Trench coats and Wellington boots: for many, the mental image that epitomizes English style is more James Bond at the end of Skyfall than anything else — but given names like Vivienne Westwood or the late Lee McQueen, it looks like it’s time that we revised that old story. More so than any other major fashion week, London’s represents the wildest of all, where boundaries of taste are likely to be pushed and conservative eyes most easily offended. While there’s something to be said for the “heritage” brands showing in London, such as Pringle, Burberry and even Paul Smith, London today is probably better described according to its uniquely impetuous brand of innovation than anything else.
If we’re talking about the DNA of London’s fashion culture, then there’s no better place to start than with Louise Wilson, the late director of Central Saint Martins’ (CSM) M.A. program to whom the school’s latest graduate show was dedicated. For decades Wilson supported the brightest young design minds. It was her audacity that shaped the audacity of this generation: a boldness palpable in the most recent CSM show.
This season, the most memorable looks were explosive, launching off the surface of the body. Let us not forget that this is a generation of designers heavily informed by visionaries like Rei Kawakubo, who pioneered a new understanding of fashion’s relationship to flesh in her major collection, S/S 1997’s Lumps and Bumps. The work of the 15 designers who presented this week offer the promise of a generation unlikely to let Wilson down.
Arguably London Fashion Week’s (LFW) most revered wunderkind, Christopher Kane’s, collection was about sex. Liner notes dubbed the collection “lover’s lace,” traversing all conceptions of what it meant for clothing to be “sexy.” There was diaphanous chiffon, aggressive snakeskin, but none without Kane’s signature subversion. And who could ignore the Schiele-esque treatment of line in the last few looks, made up of lace brocade bodies grasping — sometimes softly, but often with much more urgency — towards one another?
Critics have praised how Mary Kareanrzou’s collection engages with the relationship between the contemporary propensity for minimalism and the “horror vacui” (fear of emptiness) that governed Victorian aesthetic principles.

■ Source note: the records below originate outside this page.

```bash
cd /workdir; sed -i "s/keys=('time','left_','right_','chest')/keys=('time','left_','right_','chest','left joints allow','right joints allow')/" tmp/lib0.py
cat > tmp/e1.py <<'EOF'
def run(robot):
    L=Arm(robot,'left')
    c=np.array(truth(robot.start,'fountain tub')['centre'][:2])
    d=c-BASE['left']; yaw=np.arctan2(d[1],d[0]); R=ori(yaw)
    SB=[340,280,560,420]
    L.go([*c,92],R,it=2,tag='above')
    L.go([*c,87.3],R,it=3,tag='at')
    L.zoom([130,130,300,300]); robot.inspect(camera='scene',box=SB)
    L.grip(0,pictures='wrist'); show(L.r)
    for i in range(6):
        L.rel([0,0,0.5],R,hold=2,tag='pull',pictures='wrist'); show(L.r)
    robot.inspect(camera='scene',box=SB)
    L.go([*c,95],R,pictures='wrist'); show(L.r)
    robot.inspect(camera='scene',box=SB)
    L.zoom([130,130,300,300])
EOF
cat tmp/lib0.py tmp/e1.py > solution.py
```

But the collection might also be seen as just another stepping stone in the arc of technical innovation that her collections have recently taken. While Katrantzou’s breakout collection (S/S 2011) was all about experimenting with the potential that digital technology proposed for textiles, her more recent work has been concerned with an investigation outward, into the third dimension. This month, it was the sculptural quality of Katrantzou’s bustiersm, made up, noticeably, in plain gray, that fascinated most. And where there was a return to her digital prints, it was accompanied by an innovation in texture too with the geometric plastic waistbands on simple shifts, the plastic sequins or the printed furs.
While Katrantzou’s work developed in sync with what she’s been working on in recent seasons, there were surprises to be found on runways next-door. J.W. Anderson known for his deconstructed, anti-sexy — and yet sexy designs, because isn’t being smart what it’s really all about? — clothes, brought us a romp through ‘80s German new-wave, into a world of debauchery and wonderfully investigated “bad taste.”
Similar surprises were to be found at Burberry Prorsum, which opened with an embroidered kaftan with suede fringe, a setup that might have led some to wonder if they hadn’t accidentally stepped into a Matthew Williamson show next door. Assurance that the audience was indeed in the right place came quickly, though, in the brutally structured, and similarly embroidered, as the kaftan, trench that Edie Campbell wore next. While Bailey’s effort to expand the age-old brand’s vocabulary is admirable, some looks were uninspired: a clearly post, Chloe “bohemian” outfit of a fringed poncho and suede and a coat with intentionally off-kilter tailoring. A few did end up making it work, including an oversized trench sent out nearly halfway through the show cut suede so well that it looked almost like silk, and a few of Bailey’s mod-meets- hippie shifts that would undoubtedly to make Bergdorf’s buyers smile.
Another quintessentially British brand, Hunter — yes, the same one that makes those boots you see everywhere in this late-winter slush — presented a collection of tailored outerwear that quietly evoked the sci-fi of ‘60s pop-culture — elegantly, of course. The first third of the show exhibited an array of waterproof coats which, aside from exhibiting impressive clothing between street-wear and tradition, also makes one think: braving a winter like this one in a coat like that? It might not be so bad.